Each time, Michel Vauzelle, the Justice Minister, reminded magistrates of professional ethics, of the absolute need for judicial

secrecy.

In the 1980s, in cases dealing with Middle East terrorists, magistrates leaked details of their investigations in a clear manoeuvre to get public opinion on their side. By so doing, the logic went, they discouraged the state from succumbing to the temptation to free dangerous prisoners to head off new attacks or to protect French interests abroad.

It had begun to look as though investigators dealing with politicians had adopted a similar tactic. Roland Dumas, the Foreign Minister, was one of France's most prominent lawyers until he went into politics. Saying that 'judicial practices are adrift', he complained 'of too many magistrates who are getting involved in politics and interfering in force'.

Thanks to the most curious of all the recent leaks, however, the tables have been turned and the finger pointed at the government. A memorandum from a judge in the city of Rennes to the local prosecutor complained of pressure on Renaud Van Ruymbeke, the examining magistrate in the Emmanuelli case.

Dominique Bailhache, the president of the 'chambre d'accusation', recalled that the prosecutor had been fully informed of developments in the case. 'Yet, once again, the information we communicated to you and which was passed on to the Keeper of the Seals (the Justice Minister) and the Chancellery has been divulged to the press for reasons which seem evident since the honesty and impartiality of the chambre d'accusation and particularly of Mr Van Ruymbeke . . . are directly in question,' Mr Bailhache wrote.

The original news about Mr Emmanuelli's indictment came on the eve of a Socialist Party congress in Bordeaux.
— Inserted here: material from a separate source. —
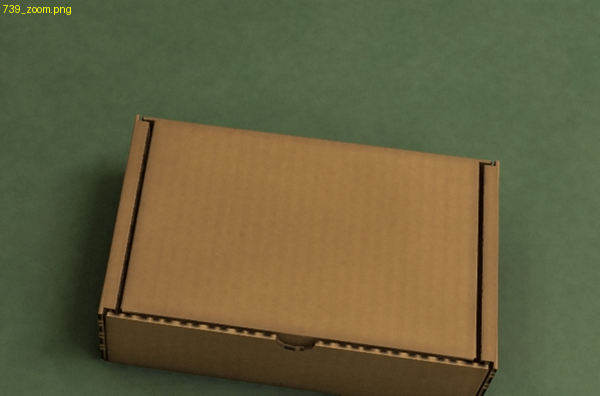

The troops rallied behind him, and a party that had earlier looked almost in retreat found a new unity in its solidarity for a persecuted leader.

The Rennes leak coincided with the end of the hearings in one the most painful trials of modern France, that of four doctors accused of knowingly allowing the distribution of HIV-contaminated blood products to haemophiliacs in 1985. With the verdict not due until 23 October, it is a trial that left all sides dissatisfied.

The prosecutor herself said there could have been 100 people on trial, that the four were chosen for their positions and knowledge at the time. The haemophiliacs were unhappy at the relatively light sentences requested. Only Michel Garretta, the former head of the National Blood Transfusion Centre, is likely to go to prison.

The defendants and the haemophliacs were angry that, even if the ministers in charge were not put on trial, the civil servants and advisers who were the buffers between the public health services and the government should have been. Dr Garretta's lawyer said it was 'a political trial without politicians'.

As the prosecutor in the Aids trial remarked, the question of whether French justice really suffers from government interference is unanswerable. 'Some will never believe that there were no orders and will say that I received the order to say there were no orders. It's never ending,' she told the court.